We're so deep in this hole that people are fixing this on a CPU with silicon.

The Graviton team made a little-endian version of ARM just to allow lazy code like this to migrate away from Intel chips without having to rewrite struct unpacking (& also IBM with the ppc64le).

Early in my career, I spent a lot of my time reading Java bytecode into little endian to match all the bytecode interpreter enums I had & completely hating how 0xCAFEBABE would literally say BE BA FE CA (jokingly referred as "be bull shit") in a (gdb) x views.



ARM is usually bi-endian, and almost always run in little endian mode. All Apple ARM is LE. Not sure about Android but I’d guess it’s the same. I don’t think I’ve ever seen BE ARM in the wild.

Big endian is as far as I know extinct for larger mainstream CPUs. Power still exists but is on life support. MIPS and Sparc are dead. M68k is dead.

X86 has always been LE. RISC-V is LE.

It’s not an arbitrary choice. Little endian is superior because you can cast between integer types without pointer arithmetic and because manually implemented math ops are faster on account of being linear in memory. It’s counter intuitive but everything is faster and simpler.

Network data and most serialization formats are big endian by convention, a legacy from the early net growing on chips like Sparc and M68k. If it were redone now everything would be LE everywhere.


> Little endian is superior because you can cast between integer types without pointer arithmetic

I’ve heard this one several times and it never really made sense. Is the argument that y you can do:

    short s;
    long *p = (long*)&s;
Or vice versa and it kind of works under some circumstances?


Yes. In little-endian, the difference between short and long at a specific address is how many bytes you read from that address. In big-endian, to cast a long to a short, you have to jump forward 6 bytes to get to the 2 least-significant bytes.


Wow, I've been living life assuming that little endian was just the VHS of byte orders with no redeeming qualities whatsoever until today. This actually makes sense, thank you!


Network data and most serialization formats are big endian because it's easiest to shift bits in and out of a shift register onto a serial comm channel in that order. If you used little endian, the shifter on output would have to operate in reverse direction relative to the shifter on input, which just causes stupid inconsistency headaches.


Isn't the issue with shift registers related to endianness at the bit level, while the discourse above is about endianness at the byte level? Both are pretty much entirely separate problems


GCC supports specifying endianness of structs and unions: https://gcc.gnu.org/onlinedocs/gcc-15.2.0/gcc/Common-Type-At...

I'm not sure how useful it is, though it was only added 10 years ago with GCC 6.1 (recent'ish in the world of arcane features like this, and only just about now something you could reasonably rely upon existing in all enterprise environments), so it seems some people thought it would still be useful.

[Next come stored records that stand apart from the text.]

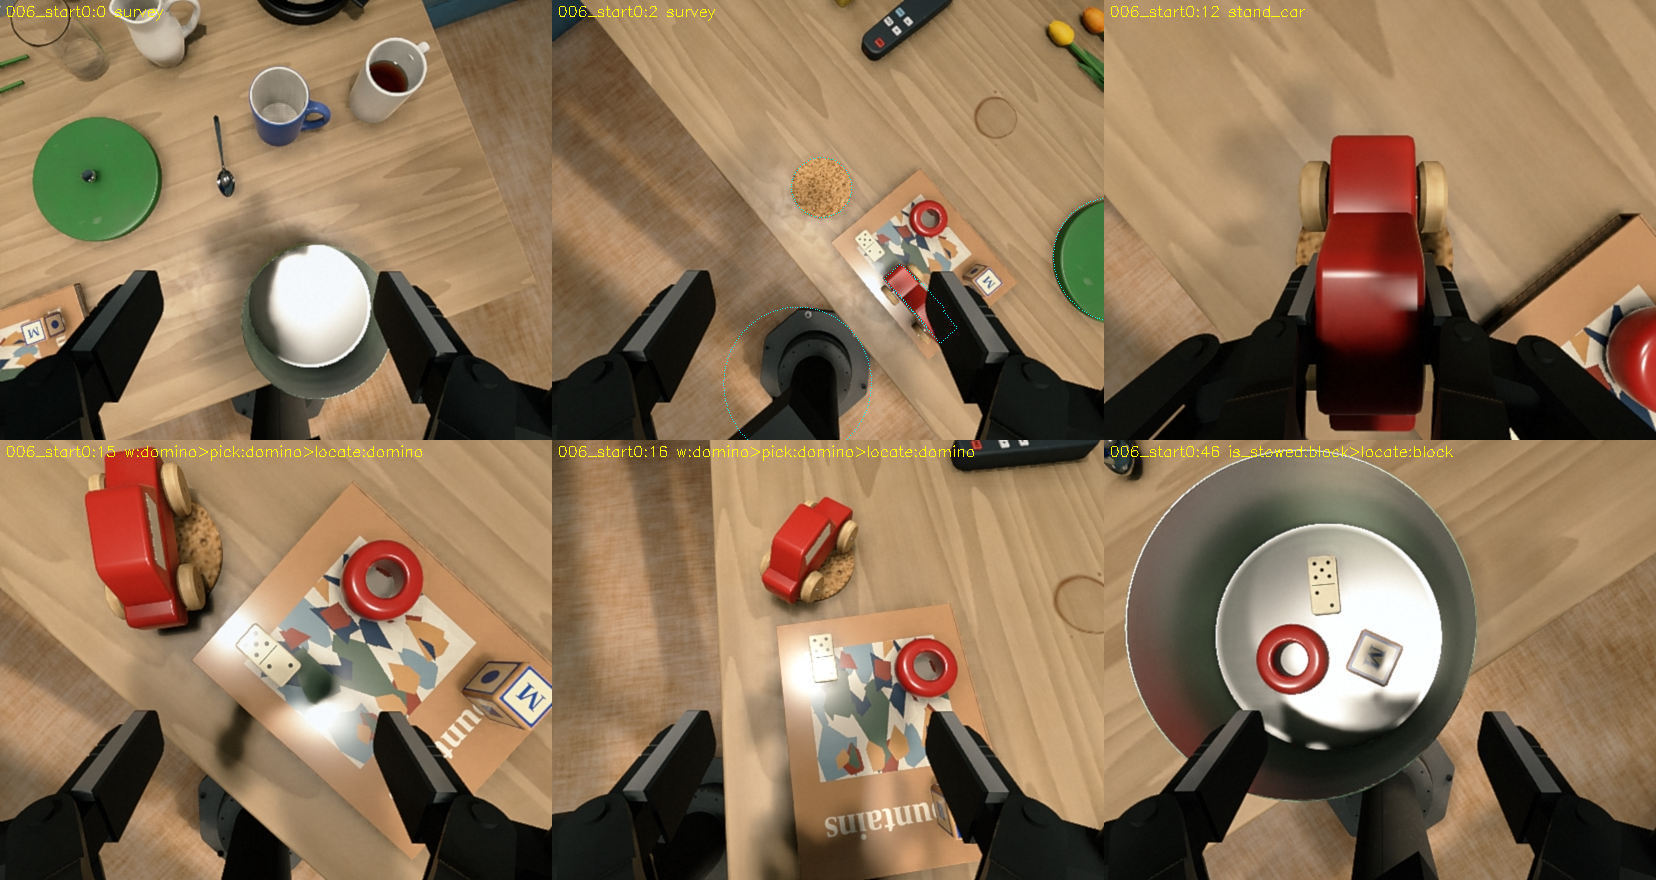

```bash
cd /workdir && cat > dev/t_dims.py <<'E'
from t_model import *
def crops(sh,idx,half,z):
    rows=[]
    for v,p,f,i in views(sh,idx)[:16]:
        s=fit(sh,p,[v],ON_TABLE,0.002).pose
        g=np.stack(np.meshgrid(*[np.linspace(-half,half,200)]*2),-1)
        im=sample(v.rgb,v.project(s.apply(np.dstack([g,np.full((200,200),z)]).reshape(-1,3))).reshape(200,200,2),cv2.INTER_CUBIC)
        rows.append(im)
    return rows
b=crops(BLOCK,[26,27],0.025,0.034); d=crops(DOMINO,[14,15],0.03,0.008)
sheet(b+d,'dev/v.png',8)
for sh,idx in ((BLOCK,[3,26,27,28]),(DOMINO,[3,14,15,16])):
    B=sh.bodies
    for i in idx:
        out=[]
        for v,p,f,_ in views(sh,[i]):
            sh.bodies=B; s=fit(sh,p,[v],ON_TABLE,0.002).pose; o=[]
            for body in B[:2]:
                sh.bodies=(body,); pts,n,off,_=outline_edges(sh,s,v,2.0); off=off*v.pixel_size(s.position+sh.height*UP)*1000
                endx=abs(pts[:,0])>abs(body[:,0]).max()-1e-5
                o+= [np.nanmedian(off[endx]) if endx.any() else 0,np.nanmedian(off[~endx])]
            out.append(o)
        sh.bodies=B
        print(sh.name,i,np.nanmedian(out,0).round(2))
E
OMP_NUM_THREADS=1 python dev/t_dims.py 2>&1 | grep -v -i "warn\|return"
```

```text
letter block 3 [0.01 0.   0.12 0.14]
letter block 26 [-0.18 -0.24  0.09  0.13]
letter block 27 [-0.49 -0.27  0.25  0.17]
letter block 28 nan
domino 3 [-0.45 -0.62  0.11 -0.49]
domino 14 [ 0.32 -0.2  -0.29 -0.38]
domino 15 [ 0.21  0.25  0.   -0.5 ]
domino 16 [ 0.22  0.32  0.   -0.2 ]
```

I thought all iterations of ARM are little endian, even going back as far to ARM7. same as x86?

The only big-endian popular arch in recent memory is PPC


AFAIK ARM is generally bi-endian, though systems using BE (whether BE32 or BE8) are few and far between.


It started as LE and added bi-endian with v3.


ARM has always been little-endian. Some were configurable endian.

And it's not a hole. We're not about to spend 100 cycles parsing a decimal string that could have been a little-endian binary number, just because you feel a dependency on a certain endianness is architecturally impure. Know what else is architecturally impure? Making binary machines handle decimal.


> The Graviton team made a little-endian version of ARM just to allow lazy code like this to migrate away from Intel chips without having to rewrite struct unpacking

No? Most ARM is little endian.


I would question why is it big endian in the first place. Little endian is obviously more popular, why use big endian at all?


Fuck, the stupidity of humans really is infinite.